Uniting each of the characters in She Dies Tomorrow beyond being played by good actors is that they all encounter the movies colorful vision of death. Jaws had John Williams’ iconic theme music to indicate when it shark is near. She Dies Tomorrow uses a barrage of bright colors to indicate when death has entered the lives of characters like Amy and Jane. The naturalistic lighting of the rest of the movie suddenly fades away as the individual players of She Dies Tomorrow are bathed in bold blue, green, red and yellow hues. This color scheme is also carried over into a recurring visual motif utilizing close-ups of brightly colored surfaces, like a cup containing a bubbly golden drink.

When looking at these shots, it is usually hard to make out what they are. However, the fact that they are so unusually close to the camera and the unorthodox shapes inside the frame instill a sense of dread in the viewer. It is a perfect ambiguous visual accompaniment to how death manifests in the minds of each of the She Dies Tomorrow characters. None of them know how they are going to perish. But they all know this event is something to fear. Amy Seimetz and cinematographer Jay Keitel’s use bright colors to creatively instill an uncertainty-informed sense of dread into the entirety of She Dies Tomorrow.
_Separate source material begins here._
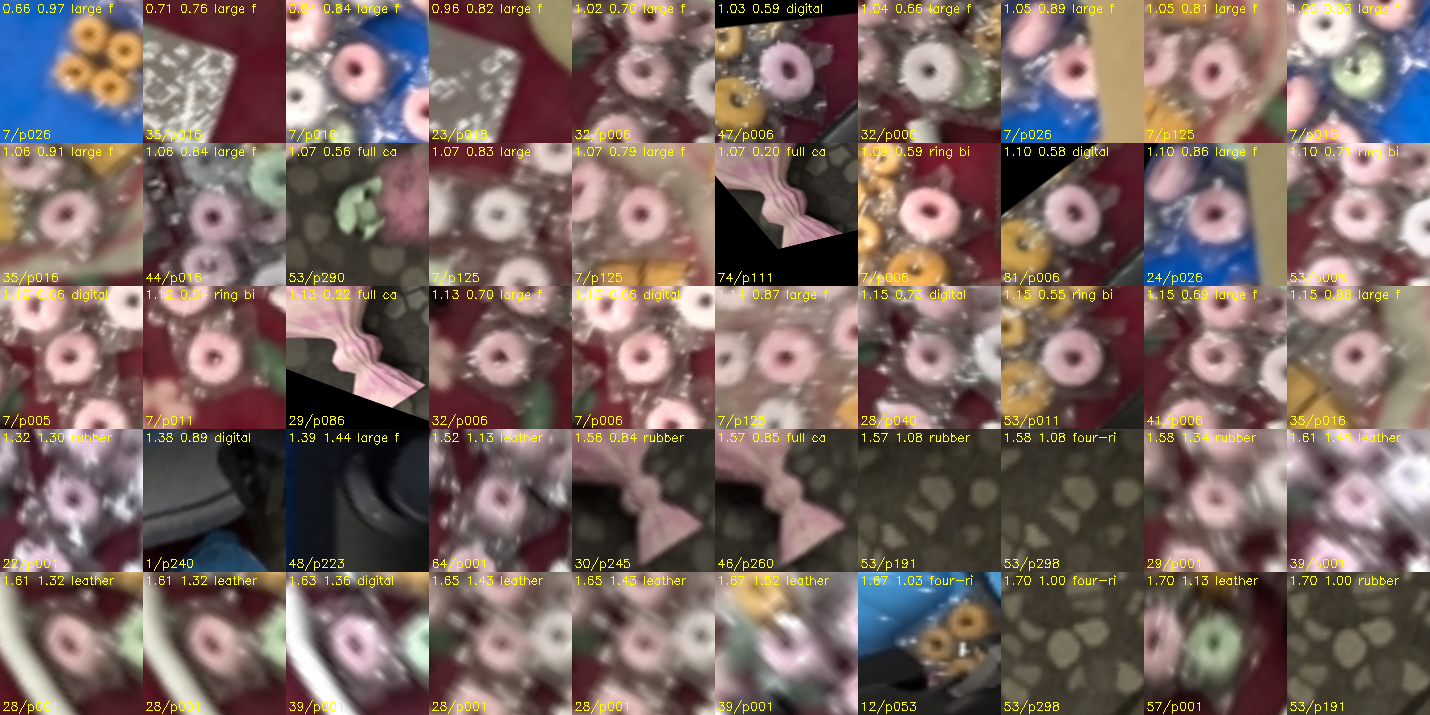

Smartly, Seimetz doesn’t try to provide answers to lofty questions or in-universe explanations during She Dies Tomorrow. Incorporating any of those things would totally undercut the sense of precariousness that’s so crucial to She Dies Tomorrow. Just like in real life, none of these characters know where death is going to come from. Whether it’s from a friend putting the idea in your head or COVID-19, death will eventually size us all. She Dies Tomorrow doesn’t try to impart any wise morals in the face of inevitable death. Particularly in its final scene, it merely normalizes the idea of not having all the answers. Maybe all we can do in the face of death if become fascinated by the idea of becoming a leather jacket. Maybe that’s OK. I, like the characters of She Dies Tomorrow, don’t have all the answers. But I do know for certain is that She Dies Tomorrow is the kind of evocative filmmaking I won’t be able to stop thinking about.